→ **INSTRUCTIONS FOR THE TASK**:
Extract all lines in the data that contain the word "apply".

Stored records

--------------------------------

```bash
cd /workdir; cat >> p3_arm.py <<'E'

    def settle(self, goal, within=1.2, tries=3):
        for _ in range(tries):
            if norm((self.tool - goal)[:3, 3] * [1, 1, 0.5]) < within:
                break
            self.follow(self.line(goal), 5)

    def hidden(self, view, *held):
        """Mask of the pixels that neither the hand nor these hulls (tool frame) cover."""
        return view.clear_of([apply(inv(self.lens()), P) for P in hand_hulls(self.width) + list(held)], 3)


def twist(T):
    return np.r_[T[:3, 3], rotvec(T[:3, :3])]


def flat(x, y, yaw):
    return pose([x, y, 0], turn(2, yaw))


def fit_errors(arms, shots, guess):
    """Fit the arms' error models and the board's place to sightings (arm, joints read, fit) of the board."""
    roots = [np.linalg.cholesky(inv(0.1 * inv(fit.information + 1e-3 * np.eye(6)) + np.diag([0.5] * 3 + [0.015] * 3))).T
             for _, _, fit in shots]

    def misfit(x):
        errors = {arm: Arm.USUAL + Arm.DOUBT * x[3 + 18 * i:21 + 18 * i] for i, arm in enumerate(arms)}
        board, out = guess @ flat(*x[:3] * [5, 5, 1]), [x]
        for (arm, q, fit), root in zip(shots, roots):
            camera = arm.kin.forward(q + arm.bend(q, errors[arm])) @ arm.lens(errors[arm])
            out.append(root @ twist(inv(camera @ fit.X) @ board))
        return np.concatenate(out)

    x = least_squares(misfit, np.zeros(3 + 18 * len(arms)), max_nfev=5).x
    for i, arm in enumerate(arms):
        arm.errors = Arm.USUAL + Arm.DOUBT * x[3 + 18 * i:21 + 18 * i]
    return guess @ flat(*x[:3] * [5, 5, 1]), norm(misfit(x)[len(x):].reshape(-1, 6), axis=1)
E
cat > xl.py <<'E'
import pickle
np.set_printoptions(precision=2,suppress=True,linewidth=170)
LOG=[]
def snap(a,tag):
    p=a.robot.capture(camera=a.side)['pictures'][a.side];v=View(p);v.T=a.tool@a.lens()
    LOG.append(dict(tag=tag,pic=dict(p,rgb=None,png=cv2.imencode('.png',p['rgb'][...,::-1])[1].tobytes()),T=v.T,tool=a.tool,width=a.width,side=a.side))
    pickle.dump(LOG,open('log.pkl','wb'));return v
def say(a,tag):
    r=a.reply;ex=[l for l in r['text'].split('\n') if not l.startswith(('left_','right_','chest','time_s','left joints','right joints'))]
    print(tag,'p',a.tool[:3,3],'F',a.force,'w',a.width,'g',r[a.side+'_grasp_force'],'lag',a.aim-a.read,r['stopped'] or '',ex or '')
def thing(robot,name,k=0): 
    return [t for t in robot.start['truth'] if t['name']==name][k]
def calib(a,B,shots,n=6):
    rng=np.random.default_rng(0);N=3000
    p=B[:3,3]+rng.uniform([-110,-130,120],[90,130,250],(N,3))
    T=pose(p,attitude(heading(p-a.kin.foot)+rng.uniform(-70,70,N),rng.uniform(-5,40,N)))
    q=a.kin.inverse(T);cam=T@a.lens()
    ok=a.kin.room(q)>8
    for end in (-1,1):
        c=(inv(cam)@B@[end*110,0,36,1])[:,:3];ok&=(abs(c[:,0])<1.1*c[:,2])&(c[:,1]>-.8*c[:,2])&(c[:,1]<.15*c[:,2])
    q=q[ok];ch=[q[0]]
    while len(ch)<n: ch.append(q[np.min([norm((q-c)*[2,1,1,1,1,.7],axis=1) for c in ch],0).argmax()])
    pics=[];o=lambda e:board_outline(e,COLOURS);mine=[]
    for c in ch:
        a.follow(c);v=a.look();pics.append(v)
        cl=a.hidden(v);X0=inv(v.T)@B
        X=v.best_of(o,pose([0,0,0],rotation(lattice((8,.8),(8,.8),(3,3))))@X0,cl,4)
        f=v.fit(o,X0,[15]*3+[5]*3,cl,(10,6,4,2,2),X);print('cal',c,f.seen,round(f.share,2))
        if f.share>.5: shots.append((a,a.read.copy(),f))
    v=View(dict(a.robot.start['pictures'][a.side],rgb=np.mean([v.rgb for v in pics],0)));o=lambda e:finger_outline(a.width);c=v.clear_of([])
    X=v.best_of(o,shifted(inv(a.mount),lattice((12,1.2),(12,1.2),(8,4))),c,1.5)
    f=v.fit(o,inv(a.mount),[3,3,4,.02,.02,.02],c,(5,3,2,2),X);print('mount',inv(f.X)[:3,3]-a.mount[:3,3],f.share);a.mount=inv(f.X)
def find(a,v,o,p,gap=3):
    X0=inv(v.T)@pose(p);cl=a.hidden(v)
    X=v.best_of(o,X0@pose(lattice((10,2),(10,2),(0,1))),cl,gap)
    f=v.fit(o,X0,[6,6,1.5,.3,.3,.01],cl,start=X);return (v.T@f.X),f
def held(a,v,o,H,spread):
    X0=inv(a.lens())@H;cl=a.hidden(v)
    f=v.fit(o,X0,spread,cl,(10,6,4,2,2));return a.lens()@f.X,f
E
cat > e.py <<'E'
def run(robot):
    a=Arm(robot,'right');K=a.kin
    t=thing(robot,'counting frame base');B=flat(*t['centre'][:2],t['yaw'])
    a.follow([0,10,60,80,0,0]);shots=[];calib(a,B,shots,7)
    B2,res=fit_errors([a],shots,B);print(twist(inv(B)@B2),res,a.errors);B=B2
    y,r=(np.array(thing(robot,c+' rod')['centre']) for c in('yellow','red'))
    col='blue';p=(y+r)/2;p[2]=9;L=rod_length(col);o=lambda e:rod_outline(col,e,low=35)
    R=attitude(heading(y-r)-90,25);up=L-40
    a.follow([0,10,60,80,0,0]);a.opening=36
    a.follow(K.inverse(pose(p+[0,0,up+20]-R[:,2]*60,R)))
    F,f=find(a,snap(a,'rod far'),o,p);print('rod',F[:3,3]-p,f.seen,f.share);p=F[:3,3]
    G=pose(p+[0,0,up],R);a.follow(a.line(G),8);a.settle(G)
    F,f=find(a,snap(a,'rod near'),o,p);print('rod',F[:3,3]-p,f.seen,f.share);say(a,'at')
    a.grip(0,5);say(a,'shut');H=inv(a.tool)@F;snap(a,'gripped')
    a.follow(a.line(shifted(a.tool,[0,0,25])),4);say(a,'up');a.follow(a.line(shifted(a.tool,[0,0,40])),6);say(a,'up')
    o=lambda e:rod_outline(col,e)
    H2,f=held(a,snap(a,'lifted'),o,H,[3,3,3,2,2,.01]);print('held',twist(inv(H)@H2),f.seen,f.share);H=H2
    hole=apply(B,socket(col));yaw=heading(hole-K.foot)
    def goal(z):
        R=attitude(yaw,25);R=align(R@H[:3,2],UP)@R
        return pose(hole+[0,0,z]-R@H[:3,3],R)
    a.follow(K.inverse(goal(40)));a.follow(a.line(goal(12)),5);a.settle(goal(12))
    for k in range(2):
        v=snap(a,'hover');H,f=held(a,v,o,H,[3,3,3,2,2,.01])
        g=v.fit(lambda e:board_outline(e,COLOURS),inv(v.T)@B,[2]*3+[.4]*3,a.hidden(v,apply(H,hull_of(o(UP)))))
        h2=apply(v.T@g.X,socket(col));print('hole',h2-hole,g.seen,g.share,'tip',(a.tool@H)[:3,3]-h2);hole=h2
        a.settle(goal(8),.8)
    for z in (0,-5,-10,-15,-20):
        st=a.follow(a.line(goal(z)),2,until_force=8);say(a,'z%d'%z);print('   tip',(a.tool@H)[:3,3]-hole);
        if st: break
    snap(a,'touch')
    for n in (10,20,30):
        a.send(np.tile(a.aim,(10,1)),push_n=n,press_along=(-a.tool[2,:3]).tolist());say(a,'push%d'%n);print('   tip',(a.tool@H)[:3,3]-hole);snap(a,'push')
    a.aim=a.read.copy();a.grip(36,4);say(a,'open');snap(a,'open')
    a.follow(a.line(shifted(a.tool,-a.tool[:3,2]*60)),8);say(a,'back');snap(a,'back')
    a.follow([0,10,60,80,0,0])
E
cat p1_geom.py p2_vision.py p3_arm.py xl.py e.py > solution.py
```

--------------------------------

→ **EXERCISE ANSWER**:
        return view.clear_of([apply(inv(self.lens()), P) for P in hand_hulls(self.width) + list(held)], 3)
    hole=apply(B,socket(col));yaw=heading(hole-K.foot)
        g=v.fit(lambda e:board_outline(e,COLOURS),inv(v.T)@B,[2]*3+[.4]*3,a.hidden(v,apply(H,hull_of(o(UP)))))
        h2=apply(v.T@g.X,socket(col));print('hole',h2-hole,g.seen,g.share,'tip',(a.tool@H)[:3,3]-h2);hole=h2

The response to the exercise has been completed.